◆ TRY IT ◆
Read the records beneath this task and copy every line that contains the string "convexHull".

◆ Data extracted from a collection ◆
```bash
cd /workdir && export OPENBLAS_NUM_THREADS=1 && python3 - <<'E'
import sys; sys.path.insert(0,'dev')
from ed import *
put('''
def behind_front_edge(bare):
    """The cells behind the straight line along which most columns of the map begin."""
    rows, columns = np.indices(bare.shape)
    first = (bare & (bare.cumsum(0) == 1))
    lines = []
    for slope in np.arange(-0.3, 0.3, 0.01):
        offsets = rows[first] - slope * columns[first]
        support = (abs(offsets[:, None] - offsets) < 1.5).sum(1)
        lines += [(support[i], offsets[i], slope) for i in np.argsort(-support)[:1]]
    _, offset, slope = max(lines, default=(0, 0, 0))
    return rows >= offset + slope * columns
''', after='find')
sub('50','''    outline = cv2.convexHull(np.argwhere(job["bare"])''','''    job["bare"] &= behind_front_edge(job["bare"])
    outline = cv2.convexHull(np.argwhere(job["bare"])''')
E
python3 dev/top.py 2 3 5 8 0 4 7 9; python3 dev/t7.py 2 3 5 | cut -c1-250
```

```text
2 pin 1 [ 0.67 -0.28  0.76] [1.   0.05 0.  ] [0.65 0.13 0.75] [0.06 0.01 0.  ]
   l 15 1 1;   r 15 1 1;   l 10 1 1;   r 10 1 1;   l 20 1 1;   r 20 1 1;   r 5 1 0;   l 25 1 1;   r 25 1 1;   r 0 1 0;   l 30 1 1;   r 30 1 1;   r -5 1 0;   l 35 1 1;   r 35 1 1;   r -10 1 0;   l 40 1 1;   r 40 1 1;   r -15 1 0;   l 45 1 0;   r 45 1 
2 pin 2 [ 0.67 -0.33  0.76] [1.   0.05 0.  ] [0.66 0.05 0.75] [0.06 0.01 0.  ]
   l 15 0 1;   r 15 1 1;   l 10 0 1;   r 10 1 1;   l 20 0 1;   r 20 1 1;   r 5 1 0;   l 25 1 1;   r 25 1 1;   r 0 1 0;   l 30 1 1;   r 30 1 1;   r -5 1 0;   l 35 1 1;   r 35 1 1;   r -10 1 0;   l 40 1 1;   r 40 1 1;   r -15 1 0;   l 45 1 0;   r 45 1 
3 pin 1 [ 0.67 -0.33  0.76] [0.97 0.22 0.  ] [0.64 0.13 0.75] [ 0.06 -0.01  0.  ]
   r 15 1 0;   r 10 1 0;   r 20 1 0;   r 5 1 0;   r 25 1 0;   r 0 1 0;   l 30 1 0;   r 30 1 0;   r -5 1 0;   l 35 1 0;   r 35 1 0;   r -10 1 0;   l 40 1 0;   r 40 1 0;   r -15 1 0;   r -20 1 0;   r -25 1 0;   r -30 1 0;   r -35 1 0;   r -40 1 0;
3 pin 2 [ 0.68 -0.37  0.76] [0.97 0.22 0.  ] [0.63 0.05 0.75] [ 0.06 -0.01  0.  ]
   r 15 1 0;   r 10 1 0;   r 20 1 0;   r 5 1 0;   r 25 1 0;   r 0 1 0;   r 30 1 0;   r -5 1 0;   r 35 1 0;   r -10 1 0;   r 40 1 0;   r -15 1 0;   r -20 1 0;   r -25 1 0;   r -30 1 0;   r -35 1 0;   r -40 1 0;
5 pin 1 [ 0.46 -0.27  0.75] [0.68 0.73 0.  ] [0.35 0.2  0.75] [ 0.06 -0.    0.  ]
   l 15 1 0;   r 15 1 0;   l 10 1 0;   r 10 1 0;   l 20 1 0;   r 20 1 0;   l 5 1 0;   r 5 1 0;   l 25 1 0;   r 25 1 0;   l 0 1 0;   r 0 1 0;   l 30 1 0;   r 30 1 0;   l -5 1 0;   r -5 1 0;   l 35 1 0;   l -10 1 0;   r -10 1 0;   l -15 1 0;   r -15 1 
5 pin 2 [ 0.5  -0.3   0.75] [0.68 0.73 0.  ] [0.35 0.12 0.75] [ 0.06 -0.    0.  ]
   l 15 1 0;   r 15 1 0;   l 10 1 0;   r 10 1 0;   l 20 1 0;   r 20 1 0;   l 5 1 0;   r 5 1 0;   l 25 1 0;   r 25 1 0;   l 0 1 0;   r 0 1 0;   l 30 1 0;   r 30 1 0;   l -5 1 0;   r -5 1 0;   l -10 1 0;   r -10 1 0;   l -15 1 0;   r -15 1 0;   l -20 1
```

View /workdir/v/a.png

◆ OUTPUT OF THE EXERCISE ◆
sub('50','''    outline = cv2.convexHull(np.argwhere(job["bare"])''','''    job["bare"] &= behind_front_edge(job["bare"])
    outline = cv2.convexHull(np.argwhere(job["bare"])''')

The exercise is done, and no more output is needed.